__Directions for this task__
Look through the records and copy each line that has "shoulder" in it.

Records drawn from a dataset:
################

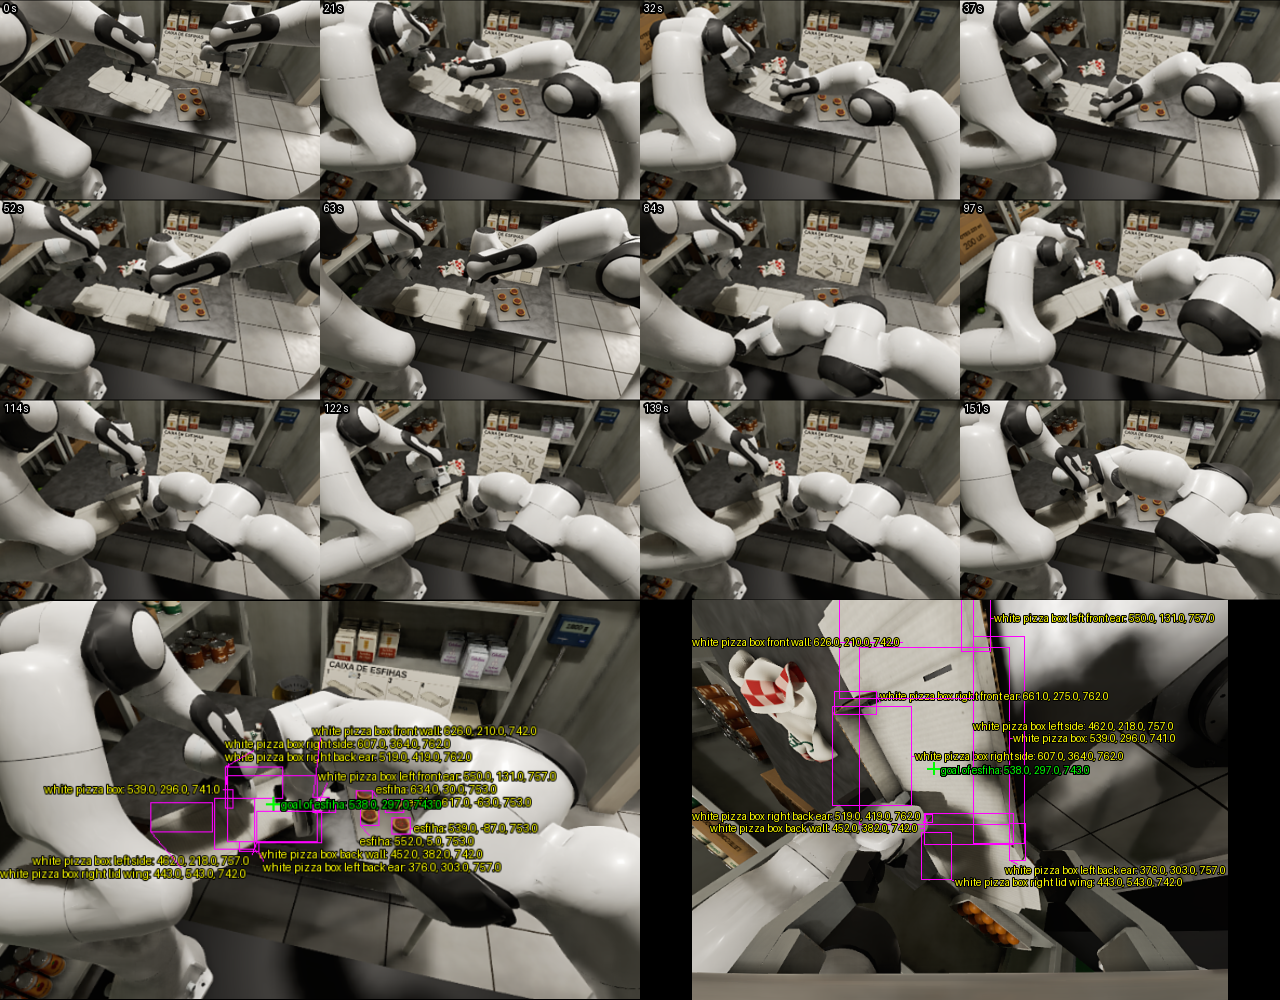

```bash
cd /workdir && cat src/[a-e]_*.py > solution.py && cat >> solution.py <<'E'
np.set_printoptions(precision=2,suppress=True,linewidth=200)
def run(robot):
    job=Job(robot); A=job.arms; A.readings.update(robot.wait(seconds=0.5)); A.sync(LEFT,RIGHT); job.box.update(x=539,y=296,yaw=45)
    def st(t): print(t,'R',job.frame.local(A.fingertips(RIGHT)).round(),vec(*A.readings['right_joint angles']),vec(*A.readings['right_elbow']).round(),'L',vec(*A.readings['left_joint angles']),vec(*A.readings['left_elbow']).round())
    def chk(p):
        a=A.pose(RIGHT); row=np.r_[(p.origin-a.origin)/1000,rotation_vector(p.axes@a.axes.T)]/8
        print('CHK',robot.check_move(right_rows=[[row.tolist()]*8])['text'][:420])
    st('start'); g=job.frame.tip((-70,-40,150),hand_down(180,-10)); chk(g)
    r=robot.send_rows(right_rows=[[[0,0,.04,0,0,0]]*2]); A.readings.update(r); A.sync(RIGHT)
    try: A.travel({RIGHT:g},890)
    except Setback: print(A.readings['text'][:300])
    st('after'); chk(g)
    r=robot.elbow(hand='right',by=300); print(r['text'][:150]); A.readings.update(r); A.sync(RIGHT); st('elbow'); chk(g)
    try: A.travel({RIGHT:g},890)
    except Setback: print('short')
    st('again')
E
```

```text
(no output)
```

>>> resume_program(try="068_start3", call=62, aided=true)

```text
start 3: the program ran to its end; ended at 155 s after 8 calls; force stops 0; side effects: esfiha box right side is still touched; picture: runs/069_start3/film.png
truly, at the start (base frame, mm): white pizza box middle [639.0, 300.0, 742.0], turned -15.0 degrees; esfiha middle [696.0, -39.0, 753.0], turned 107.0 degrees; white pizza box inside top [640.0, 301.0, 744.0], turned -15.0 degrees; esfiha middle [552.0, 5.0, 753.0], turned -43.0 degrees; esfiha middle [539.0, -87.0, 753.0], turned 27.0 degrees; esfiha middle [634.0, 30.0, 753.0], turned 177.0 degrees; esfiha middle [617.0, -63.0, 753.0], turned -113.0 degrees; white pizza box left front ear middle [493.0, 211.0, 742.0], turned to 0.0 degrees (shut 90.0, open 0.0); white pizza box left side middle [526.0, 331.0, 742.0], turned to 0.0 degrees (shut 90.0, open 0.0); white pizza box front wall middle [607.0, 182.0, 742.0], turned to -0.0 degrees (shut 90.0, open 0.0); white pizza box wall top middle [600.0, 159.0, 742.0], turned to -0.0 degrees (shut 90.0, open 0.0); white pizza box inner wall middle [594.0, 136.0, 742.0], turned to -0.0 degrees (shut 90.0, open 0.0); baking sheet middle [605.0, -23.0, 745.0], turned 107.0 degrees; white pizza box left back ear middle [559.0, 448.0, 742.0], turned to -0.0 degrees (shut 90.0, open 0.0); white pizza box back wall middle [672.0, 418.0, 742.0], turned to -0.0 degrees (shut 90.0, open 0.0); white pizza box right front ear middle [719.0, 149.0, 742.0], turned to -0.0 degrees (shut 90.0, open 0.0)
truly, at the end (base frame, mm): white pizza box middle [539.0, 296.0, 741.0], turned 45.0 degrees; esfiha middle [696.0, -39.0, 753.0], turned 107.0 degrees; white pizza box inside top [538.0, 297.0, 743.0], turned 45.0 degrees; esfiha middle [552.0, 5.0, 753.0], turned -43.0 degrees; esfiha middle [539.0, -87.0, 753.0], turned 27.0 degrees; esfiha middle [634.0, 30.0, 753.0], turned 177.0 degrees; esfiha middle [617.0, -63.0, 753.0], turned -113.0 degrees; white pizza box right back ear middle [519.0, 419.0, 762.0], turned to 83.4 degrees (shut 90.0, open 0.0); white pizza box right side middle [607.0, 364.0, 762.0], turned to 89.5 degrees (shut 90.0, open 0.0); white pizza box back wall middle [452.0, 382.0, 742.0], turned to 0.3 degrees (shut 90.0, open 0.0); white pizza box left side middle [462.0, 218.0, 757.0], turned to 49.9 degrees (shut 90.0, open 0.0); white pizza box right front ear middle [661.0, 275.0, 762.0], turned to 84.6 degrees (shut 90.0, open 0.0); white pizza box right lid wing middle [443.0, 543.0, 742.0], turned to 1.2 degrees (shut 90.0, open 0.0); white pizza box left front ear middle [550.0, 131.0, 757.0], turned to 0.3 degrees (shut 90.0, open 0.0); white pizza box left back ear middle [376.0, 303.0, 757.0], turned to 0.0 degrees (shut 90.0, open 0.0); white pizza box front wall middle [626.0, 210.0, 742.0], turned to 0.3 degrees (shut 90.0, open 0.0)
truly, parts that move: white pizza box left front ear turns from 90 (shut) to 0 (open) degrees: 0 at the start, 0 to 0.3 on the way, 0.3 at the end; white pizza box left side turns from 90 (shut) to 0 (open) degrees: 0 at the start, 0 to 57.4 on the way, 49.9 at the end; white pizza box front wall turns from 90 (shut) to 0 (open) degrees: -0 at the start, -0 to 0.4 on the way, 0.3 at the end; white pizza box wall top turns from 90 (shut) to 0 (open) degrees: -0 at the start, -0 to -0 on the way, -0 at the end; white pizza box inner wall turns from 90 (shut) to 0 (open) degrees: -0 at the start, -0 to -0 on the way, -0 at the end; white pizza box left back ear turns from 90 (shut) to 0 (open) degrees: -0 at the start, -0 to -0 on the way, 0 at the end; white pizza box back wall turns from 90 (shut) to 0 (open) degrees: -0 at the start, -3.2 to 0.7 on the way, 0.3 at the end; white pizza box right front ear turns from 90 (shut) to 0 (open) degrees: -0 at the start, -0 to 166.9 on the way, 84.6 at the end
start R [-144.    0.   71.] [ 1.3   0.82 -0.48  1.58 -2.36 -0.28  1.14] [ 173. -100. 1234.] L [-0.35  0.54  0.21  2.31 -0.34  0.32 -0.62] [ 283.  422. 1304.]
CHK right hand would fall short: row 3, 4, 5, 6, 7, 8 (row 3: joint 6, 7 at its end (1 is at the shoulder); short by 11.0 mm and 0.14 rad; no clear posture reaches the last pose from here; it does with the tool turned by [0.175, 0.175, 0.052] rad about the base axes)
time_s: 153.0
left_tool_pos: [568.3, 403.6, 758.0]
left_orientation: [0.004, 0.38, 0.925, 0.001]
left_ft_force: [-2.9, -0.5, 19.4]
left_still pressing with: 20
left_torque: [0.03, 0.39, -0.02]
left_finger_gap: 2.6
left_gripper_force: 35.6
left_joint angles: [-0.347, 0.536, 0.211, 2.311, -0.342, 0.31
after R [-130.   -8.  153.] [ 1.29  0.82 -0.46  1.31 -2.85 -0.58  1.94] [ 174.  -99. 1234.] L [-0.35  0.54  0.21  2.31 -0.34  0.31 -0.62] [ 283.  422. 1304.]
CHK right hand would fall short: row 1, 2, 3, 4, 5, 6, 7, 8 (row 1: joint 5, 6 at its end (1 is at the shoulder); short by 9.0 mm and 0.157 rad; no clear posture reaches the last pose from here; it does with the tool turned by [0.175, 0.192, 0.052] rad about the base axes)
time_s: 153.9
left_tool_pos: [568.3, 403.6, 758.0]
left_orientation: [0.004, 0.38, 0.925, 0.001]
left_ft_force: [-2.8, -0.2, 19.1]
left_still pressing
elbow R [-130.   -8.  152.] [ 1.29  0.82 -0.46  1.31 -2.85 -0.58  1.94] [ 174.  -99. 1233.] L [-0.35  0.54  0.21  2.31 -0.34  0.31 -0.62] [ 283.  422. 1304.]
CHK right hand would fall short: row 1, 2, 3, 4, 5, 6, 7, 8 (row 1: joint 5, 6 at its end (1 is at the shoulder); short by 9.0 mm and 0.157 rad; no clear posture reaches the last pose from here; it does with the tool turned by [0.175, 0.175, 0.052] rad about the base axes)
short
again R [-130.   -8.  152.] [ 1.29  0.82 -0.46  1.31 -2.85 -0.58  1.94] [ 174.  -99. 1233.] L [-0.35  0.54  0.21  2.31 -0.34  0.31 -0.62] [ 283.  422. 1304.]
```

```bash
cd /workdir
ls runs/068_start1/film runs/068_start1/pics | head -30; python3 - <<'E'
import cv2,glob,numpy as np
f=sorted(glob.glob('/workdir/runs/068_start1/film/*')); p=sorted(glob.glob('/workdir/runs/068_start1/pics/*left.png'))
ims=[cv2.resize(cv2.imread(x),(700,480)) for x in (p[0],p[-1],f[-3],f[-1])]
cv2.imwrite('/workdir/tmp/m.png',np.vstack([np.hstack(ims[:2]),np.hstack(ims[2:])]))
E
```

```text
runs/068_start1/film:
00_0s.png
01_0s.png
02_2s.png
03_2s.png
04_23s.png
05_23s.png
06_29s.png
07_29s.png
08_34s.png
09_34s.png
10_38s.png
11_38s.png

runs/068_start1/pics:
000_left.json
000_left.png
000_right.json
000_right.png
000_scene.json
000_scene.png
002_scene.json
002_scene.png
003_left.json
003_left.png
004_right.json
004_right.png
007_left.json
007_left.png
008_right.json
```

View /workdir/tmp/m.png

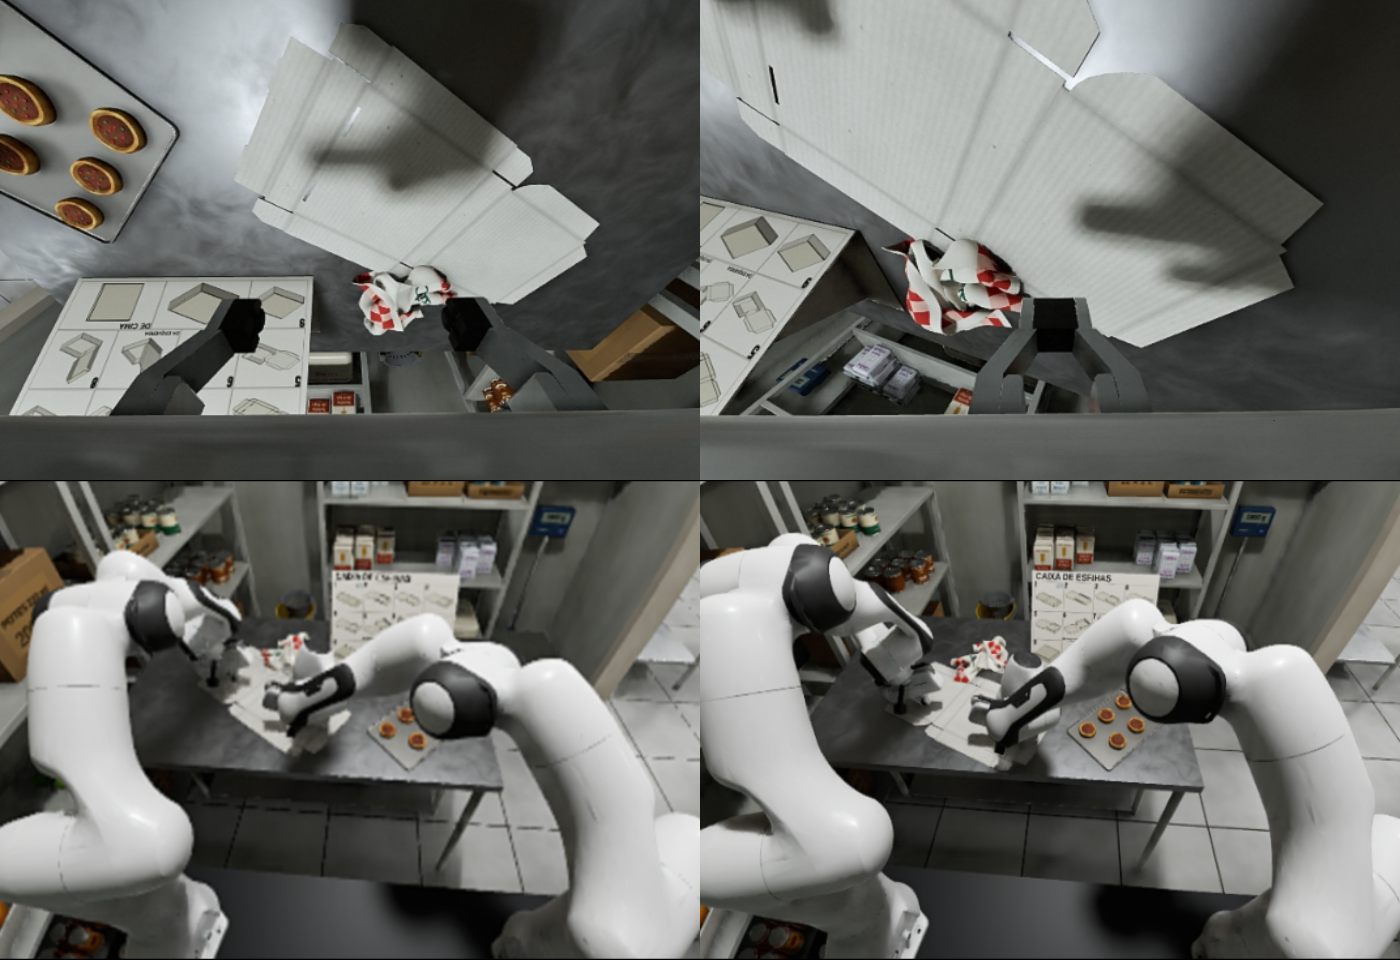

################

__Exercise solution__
CHK right hand would fall short: row 3, 4, 5, 6, 7, 8 (row 3: joint 6, 7 at its end (1 is at the shoulder); short by 11.0 mm and 0.14 rad; no clear posture reaches the last pose from here; it does with the tool turned by [0.175, 0.175, 0.052] rad about the base axes)
CHK right hand would fall short: row 1, 2, 3, 4, 5, 6, 7, 8 (row 1: joint 5, 6 at its end (1 is at the shoulder); short by 9.0 mm and 0.157 rad; no clear posture reaches the last pose from here; it does with the tool turned by [0.175, 0.192, 0.052] rad about the base axes)
CHK right hand would fall short: row 1, 2, 3, 4, 5, 6, 7, 8 (row 1: joint 5, 6 at its end (1 is at the shoulder); short by 9.0 mm and 0.157 rad; no clear posture reaches the last pose from here; it does with the tool turned by [0.175, 0.175, 0.052] rad about the base axes)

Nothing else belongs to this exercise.